OTOH, the really rich people, who have far more money than they need for their daily expenses (however extravagant), are the big investors. Rich people (or corporations or countries) have mega-big-bucks to invest, and some substantial part of that goes into government bonds.

So set aside the question of how much of our national wealth is being drained off to foreign investors. Another big problem is that high debt levels produces a flow of wealth (specifically, the interest being paid) from all-of-us-taxpayers-collectively to the rich and especially the uber-rich, whether they are foreign or domestic.

This is one of the big forces that is concentrating more and more of our national wealth into the hands of fewer and fewer people, even though much of that wealth remains stateside. There is much discussion in the “public debate” about the growing concentration of wealth, but it is very rarely noted that high debt levels are a significant contributor to this.

The Director of the Congressional Budget Office testified before Congress in relation to a CBO report from July 2014. The topic was the long term outlook for US debt. The CBO conclusion is that if nothing changes the trend is not sustainable.

I would not call the OP’s statement poisoning the well. It is in line with CBO projections.

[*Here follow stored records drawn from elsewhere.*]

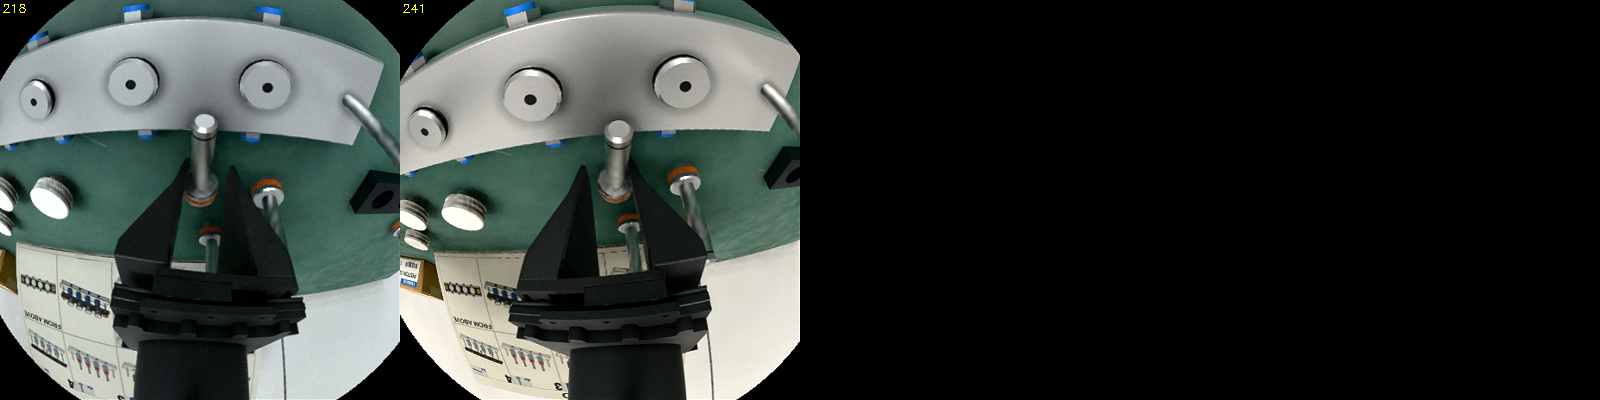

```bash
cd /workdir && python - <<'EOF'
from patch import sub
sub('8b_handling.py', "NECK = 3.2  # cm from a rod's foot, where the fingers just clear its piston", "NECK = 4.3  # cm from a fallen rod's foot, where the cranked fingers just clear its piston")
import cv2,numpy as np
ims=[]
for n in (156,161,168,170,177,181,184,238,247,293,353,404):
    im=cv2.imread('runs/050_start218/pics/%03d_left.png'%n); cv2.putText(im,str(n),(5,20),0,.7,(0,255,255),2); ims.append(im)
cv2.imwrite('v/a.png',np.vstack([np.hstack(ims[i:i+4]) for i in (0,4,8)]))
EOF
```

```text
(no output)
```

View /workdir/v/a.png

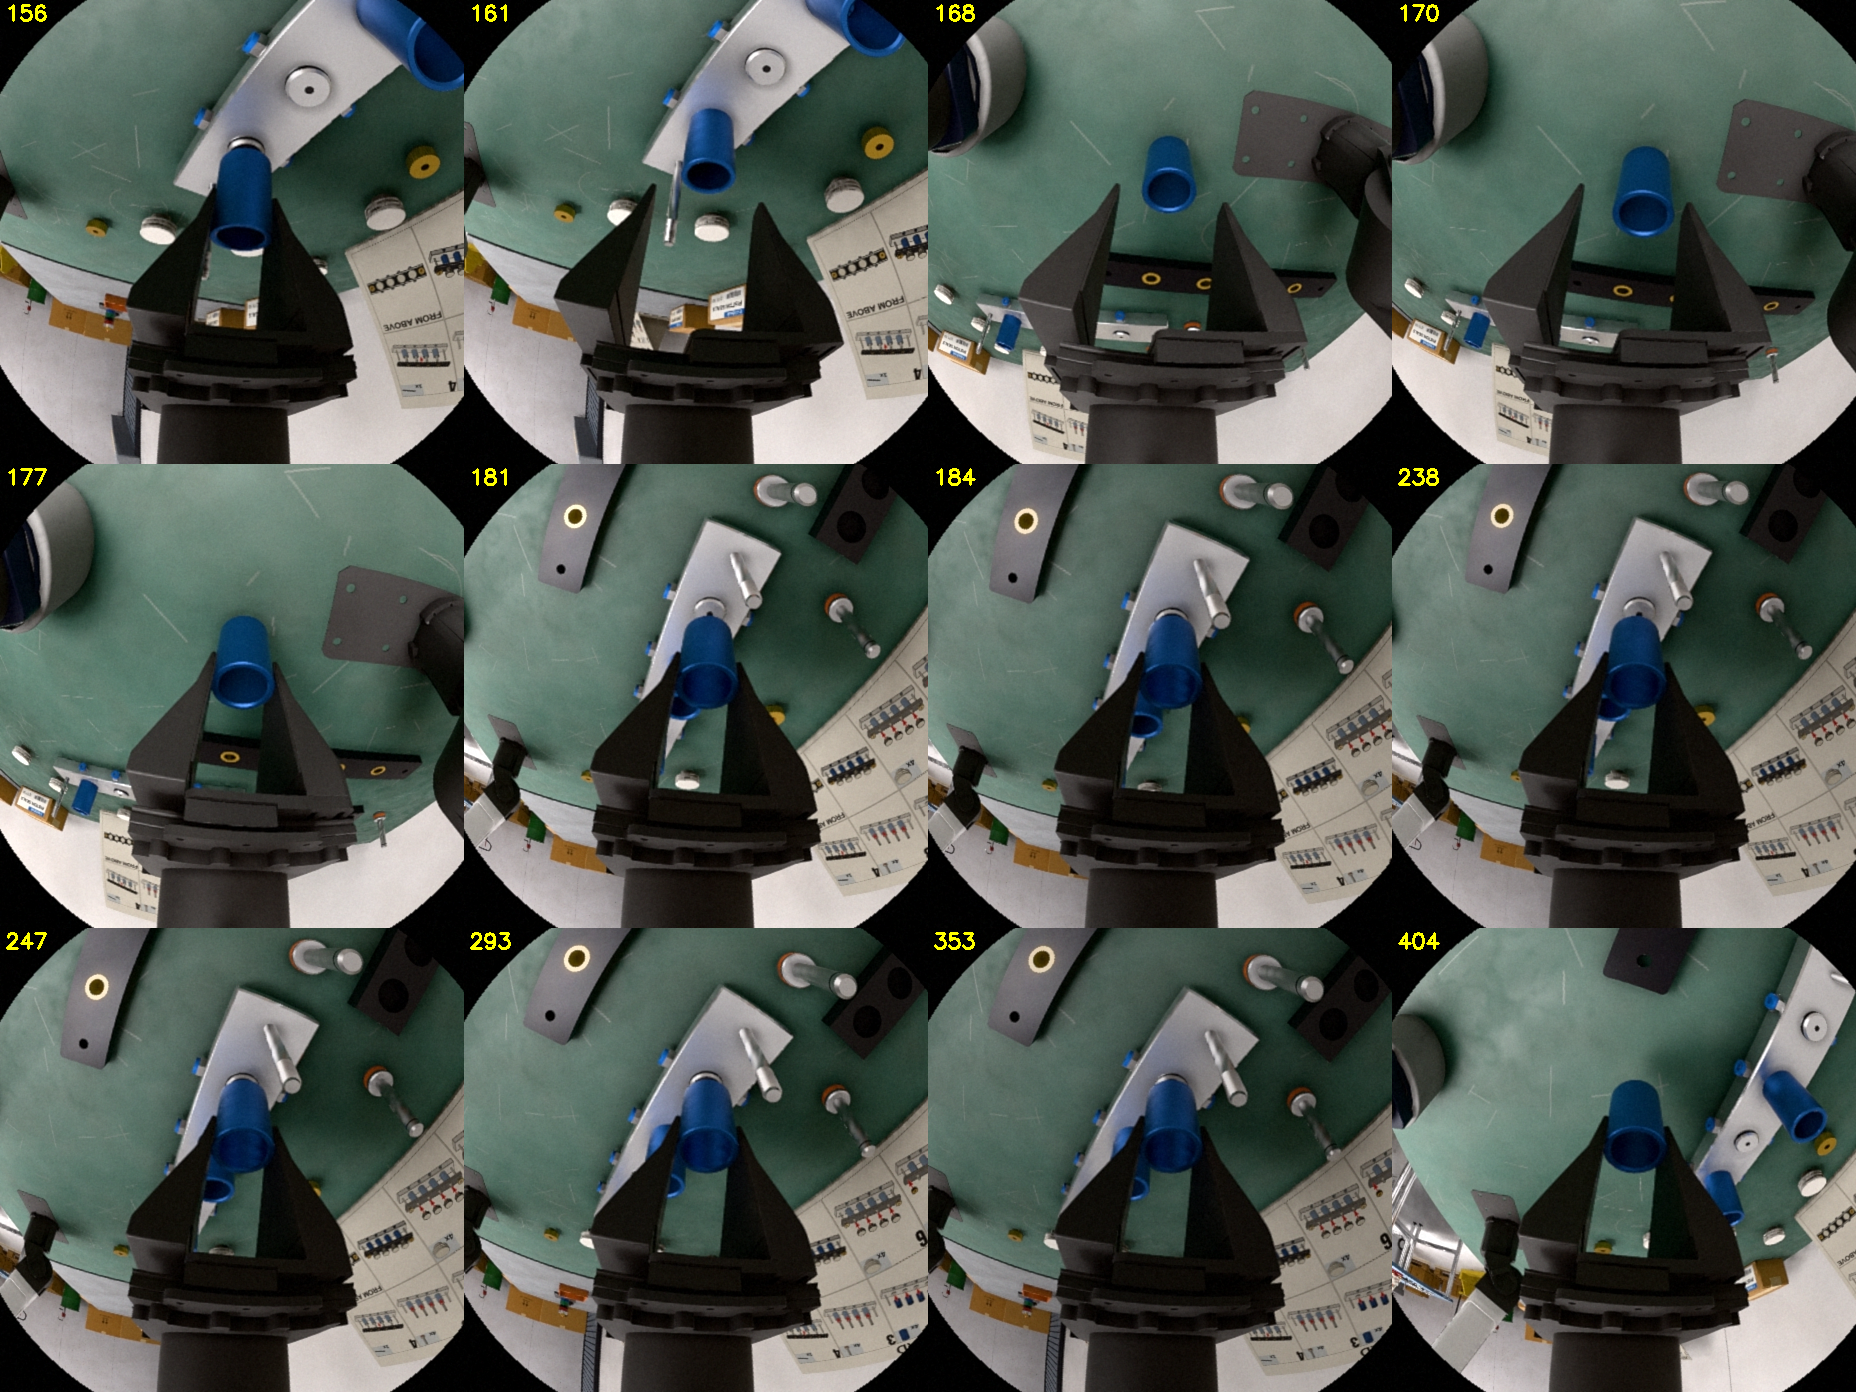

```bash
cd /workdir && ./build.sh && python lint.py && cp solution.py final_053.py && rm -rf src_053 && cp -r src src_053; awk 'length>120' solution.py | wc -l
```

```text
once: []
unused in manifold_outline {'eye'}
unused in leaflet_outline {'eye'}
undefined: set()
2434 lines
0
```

I think you are overstating it by saying it is a significant factor. The vast majority of income taxes are also paid by “the rich”, or at least people and households with high incomes. Most people pay no income taxes, or very little. You might be correct to suppose that public debt payments transfer money from those with high incomes to those with wealth invested in treasury bonds, either on a direct basis or through investment accounts. But the impact on the middle class, and especially the poor, is probably minimal.

What I suppose, mostly, is that interest payments on the national debt (and similarly, on state bonds) strongly tends to move money from taxpayers of all wealth levels toward investors of higher wealth levels, creating a net reverse entropy in wealth distribution. I don’t know any specific statistics, but I suppose that it’s rather significant.

To be sure, poor people who pay no taxes aren’t paying for this; quite the contrary, they are significant beneficiaries of public spending that those bonds bought. But I don’t quite agree with “Most people pay no income taxes, or very little.” To the extent that we still have a middle class in this society, we still have a lot of taxpayers paying, collectively, a lot of taxes. We should also include property taxes, sales taxes, and other taxes in this aspect of this discussion, as those also include interest payments on state and local bonds; that interest tends to flow toward the rich too.

It is in line with CBO projections of what will happen if “nothing changes.” Which is like saying that a person will die within seven to 10 days, assuming he never consumes water again.

The national debt is big but the national economy is a lot bigger.

Comparisons between the national debt (which is the amount of debt we’ve accumulated over decades) and the GDP (which is the amount of capital we produce in a year) are pointless. People just throw out the comparison to be alarmist. It’s like saying somebody whose annual income if $60,000 shouldn’t take out a $100,000 mortgage.

Here’s a more reasonable way to see the size of the debt. Let’s say we decided that we really wanted to pay off the debt. So we raised federal taxes by a third above their current level and put all the extra revenue to debt reduction. We’d pay off the entire debt in less than twenty years.

So paying off the debt would be a really big job but not an impossible job.

I think the most important “silent” problem with our huge national debt is the effect it has on investment. There’s a finite pool of investment capital out there. Investment capital that’s buying treasury bonds isn’t being used for more productive investments like starting new businesses and developing new products.

But that middle class surely holds a significant stake in Treasury bonds through their pensions and retirement funds.

If there was a more productive investment opportunity out there, wouldn’t it be offering a real rate of return greater than the “a hair above absolutely nothing” rates paid by U.S. Treasury obligations?